CCIA warns of Italy’s back-door route to ‘fair share’ payments

  • The topic of ‘fair share’ payments is still highly contentious
  • A European lobby group claims Italy’s telecom regulator, AGCOM, is using a ‘back-door’ route to enable telcos to charge big tech firms and content delivery networks (CDNs) for transmitting data over their networks  

The thorny topic of ‘fair share’ payments, whereby telcos are keen to get big tech firms, such as Amazon, Google, Microsoft, Netflix and other so-called ‘large traffic generators’ (LTGs), to contribute to their capex budgets, has reared up again courtesy of the Computer & Communications Industry Association (CCIA), a lobby group for large tech and internet companies (the ones that the telcos want to charge for carrying their data and video traffic). 

The CCIA has issued a statement saying that the decision by Italian telecom regulator AGCOM to reclassify content delivery networks (CDNs) as electronic communications networks (ECNs) will subject CDN operators to “an existing dispute resolution mechanism under Italian law. This hands large telecom operators a powerful tool to demand payments from CDNs and content providers, pressuring them into paid agreements.” 

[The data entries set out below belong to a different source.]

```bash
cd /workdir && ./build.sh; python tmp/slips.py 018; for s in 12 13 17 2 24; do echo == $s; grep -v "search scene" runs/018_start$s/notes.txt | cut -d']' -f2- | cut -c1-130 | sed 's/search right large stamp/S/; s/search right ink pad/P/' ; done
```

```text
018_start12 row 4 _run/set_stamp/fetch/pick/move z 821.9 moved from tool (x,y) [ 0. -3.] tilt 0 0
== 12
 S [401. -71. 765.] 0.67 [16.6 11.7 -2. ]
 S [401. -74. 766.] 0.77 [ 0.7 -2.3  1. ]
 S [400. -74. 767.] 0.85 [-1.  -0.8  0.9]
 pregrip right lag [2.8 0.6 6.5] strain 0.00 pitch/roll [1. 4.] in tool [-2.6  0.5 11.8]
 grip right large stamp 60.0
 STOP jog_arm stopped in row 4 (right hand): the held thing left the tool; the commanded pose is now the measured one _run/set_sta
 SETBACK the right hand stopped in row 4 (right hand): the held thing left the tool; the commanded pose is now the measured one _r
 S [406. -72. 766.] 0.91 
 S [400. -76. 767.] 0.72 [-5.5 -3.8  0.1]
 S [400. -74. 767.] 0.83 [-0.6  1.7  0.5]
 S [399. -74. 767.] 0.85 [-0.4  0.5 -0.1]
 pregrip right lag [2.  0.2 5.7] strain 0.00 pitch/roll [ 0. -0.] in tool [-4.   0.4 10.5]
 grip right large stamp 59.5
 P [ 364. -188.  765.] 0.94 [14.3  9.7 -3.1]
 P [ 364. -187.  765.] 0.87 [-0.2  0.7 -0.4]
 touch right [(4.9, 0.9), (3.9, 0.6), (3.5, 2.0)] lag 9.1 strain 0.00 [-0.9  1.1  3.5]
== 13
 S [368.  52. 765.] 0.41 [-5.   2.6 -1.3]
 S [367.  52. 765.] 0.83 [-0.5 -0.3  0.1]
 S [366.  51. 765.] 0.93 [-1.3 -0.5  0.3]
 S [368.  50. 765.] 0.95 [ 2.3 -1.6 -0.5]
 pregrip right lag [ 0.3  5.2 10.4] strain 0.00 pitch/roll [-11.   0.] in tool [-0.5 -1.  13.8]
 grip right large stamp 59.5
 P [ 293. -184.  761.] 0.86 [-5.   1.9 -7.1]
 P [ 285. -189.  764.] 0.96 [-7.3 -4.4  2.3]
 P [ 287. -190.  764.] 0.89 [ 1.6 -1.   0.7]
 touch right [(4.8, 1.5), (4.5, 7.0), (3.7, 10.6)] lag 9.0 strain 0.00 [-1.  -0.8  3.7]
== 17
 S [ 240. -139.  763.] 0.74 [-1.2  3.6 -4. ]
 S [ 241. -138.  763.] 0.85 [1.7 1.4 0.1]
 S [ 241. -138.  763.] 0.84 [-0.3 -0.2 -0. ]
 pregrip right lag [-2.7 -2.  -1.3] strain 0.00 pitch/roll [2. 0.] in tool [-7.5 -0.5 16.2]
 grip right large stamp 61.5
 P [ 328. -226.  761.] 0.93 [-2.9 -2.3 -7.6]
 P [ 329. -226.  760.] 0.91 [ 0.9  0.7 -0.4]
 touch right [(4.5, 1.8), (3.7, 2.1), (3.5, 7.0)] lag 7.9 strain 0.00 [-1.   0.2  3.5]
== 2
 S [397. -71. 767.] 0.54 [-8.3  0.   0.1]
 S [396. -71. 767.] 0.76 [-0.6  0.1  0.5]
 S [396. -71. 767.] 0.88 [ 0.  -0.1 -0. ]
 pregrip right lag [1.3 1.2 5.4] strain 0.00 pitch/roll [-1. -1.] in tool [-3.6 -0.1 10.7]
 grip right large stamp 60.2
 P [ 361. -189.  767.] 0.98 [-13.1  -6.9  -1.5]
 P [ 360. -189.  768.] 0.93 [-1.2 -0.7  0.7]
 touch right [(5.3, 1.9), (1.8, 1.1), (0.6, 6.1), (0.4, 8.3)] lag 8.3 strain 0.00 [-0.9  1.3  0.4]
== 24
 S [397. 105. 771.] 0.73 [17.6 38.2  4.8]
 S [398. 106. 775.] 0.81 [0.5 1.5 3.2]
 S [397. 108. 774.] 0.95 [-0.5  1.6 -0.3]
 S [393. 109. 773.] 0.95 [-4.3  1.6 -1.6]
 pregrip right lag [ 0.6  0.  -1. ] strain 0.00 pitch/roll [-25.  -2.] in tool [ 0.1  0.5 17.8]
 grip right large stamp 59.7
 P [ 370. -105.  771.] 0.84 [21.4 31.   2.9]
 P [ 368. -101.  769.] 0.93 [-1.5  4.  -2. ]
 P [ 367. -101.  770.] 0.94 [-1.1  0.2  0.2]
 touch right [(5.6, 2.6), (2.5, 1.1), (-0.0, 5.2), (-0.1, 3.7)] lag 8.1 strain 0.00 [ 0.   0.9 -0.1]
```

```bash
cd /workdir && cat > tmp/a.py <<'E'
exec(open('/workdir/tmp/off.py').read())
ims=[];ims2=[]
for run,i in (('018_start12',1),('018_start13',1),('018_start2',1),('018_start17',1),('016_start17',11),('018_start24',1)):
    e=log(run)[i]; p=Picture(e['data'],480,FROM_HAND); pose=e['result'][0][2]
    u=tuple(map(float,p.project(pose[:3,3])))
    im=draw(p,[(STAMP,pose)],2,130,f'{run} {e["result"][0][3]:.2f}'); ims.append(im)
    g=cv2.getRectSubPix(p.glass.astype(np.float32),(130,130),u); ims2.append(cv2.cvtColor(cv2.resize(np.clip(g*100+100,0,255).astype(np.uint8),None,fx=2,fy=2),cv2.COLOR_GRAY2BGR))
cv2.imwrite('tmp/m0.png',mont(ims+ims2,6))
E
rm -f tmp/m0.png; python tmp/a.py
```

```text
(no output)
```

One of those telcos would be Telecom Italia (TIM), which is among the European operators keen on the introduction of fair share payments. 

AGCOM’s decision was made during the summer – internet law expert Konstantinos Komaitis wrote about the potential impact of Agcom’s move several weeks ago – but the Brussels-based CCIA has just issued its statement, perhaps to coincide with the FT Connect Europe Forum (being held in Brussels) where European telco CEOs are calling for relaxed regulations and greater support from the European Commission (EC). 

According to the CCIA, AGCOM’s move is “setting a dangerous precedent that shows how the EC’s forthcoming Digital Networks Act (DNA) could introduce network fees across the EU through the back door. 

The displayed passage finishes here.